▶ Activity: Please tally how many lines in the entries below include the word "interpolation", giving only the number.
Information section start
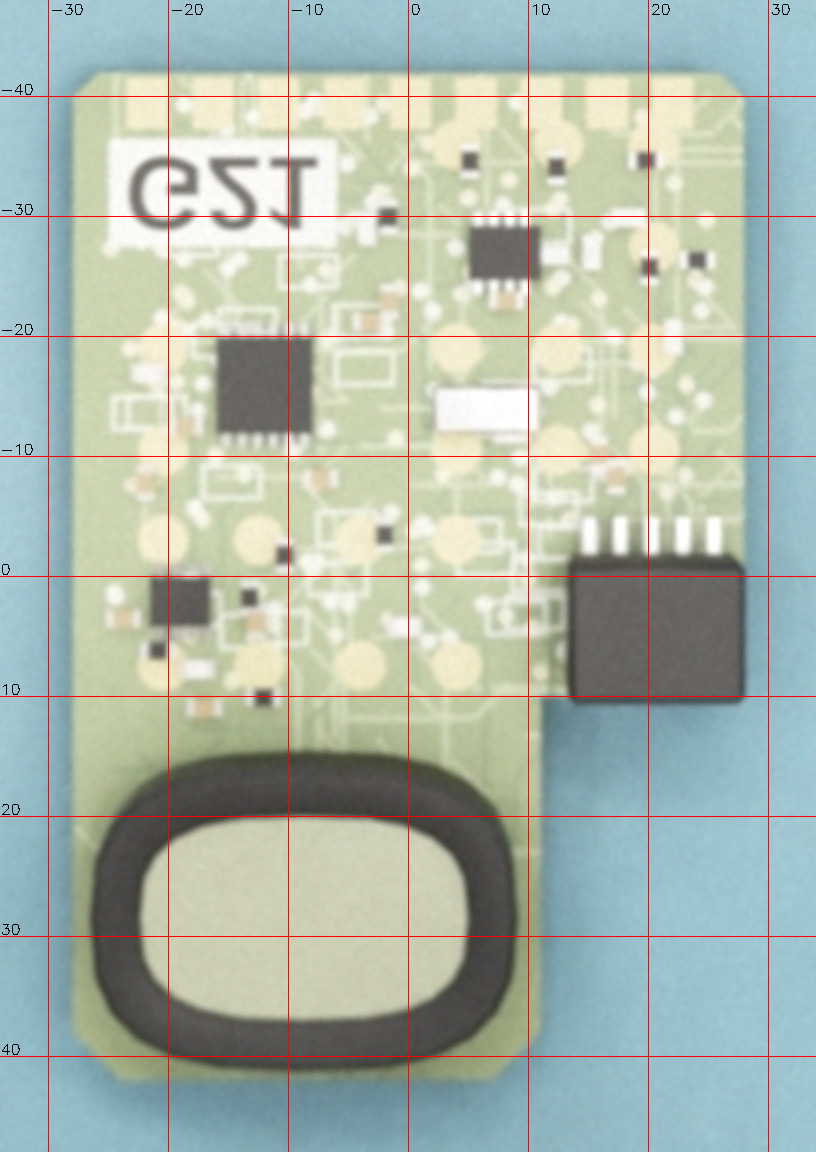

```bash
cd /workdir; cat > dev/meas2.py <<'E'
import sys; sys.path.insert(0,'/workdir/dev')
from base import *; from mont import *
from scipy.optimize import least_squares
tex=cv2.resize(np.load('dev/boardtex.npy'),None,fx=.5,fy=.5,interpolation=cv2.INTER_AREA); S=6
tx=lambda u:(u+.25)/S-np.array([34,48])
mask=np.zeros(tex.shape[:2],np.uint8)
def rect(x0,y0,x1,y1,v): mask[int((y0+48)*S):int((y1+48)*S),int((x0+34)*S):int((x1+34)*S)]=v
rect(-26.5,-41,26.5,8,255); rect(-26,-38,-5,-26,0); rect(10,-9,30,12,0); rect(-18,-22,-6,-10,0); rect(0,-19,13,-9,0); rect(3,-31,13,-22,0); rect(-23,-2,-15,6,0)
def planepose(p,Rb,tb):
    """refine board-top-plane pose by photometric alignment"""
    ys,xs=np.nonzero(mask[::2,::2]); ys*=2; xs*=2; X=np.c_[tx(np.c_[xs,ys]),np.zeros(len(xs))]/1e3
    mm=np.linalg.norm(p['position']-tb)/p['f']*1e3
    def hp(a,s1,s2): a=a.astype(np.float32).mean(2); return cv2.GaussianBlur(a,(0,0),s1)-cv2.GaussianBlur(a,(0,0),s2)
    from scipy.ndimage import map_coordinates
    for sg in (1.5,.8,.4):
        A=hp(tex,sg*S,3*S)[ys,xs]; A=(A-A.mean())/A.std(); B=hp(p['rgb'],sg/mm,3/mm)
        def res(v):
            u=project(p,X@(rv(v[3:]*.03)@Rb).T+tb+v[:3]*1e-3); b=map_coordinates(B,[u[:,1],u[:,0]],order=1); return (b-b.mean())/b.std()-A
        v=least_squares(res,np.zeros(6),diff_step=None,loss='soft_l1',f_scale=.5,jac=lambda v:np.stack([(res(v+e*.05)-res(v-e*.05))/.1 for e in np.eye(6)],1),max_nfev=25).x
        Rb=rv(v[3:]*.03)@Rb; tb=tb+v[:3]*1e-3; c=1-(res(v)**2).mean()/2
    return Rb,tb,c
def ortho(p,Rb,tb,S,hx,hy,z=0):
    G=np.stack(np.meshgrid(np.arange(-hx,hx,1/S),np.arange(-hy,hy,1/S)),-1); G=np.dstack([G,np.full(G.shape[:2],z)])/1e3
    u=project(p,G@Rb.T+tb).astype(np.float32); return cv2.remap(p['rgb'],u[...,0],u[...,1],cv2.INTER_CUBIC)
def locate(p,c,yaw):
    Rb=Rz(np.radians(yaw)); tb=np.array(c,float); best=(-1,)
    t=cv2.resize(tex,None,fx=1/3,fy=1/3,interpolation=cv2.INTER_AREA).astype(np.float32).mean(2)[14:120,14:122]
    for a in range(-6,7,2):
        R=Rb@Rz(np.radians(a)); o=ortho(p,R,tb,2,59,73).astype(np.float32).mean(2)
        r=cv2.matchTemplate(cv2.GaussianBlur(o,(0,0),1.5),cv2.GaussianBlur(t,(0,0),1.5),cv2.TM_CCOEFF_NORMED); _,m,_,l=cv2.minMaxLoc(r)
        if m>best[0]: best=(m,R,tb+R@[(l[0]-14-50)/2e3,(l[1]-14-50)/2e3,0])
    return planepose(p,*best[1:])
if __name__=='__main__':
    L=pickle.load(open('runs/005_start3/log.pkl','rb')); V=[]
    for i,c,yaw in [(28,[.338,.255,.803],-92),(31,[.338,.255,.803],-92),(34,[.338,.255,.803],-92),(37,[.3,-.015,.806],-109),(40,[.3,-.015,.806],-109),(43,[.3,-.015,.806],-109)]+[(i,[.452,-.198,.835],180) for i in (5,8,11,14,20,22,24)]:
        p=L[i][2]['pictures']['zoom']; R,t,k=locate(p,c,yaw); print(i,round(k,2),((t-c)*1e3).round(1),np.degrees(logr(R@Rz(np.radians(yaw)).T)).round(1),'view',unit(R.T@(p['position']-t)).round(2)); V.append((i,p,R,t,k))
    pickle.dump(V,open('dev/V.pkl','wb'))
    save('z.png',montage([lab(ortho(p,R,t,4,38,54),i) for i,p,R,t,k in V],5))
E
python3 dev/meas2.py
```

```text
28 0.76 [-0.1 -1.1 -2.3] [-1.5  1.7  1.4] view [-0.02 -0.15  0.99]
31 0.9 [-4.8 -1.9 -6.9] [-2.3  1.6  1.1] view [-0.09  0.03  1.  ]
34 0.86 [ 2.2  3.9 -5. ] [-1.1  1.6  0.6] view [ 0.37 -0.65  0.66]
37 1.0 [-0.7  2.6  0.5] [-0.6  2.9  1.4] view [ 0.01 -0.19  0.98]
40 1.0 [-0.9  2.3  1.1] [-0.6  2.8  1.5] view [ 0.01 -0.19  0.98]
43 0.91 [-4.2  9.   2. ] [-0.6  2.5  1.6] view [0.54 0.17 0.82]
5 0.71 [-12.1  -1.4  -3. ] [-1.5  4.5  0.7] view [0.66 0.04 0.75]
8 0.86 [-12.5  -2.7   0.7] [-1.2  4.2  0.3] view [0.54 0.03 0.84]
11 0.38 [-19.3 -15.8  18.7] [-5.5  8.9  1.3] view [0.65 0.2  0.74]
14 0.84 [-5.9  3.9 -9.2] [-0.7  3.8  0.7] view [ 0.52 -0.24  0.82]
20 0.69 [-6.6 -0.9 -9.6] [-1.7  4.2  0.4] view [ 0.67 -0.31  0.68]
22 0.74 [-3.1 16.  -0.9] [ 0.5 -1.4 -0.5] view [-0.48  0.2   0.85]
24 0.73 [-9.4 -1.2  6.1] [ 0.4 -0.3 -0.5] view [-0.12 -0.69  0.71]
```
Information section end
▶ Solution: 2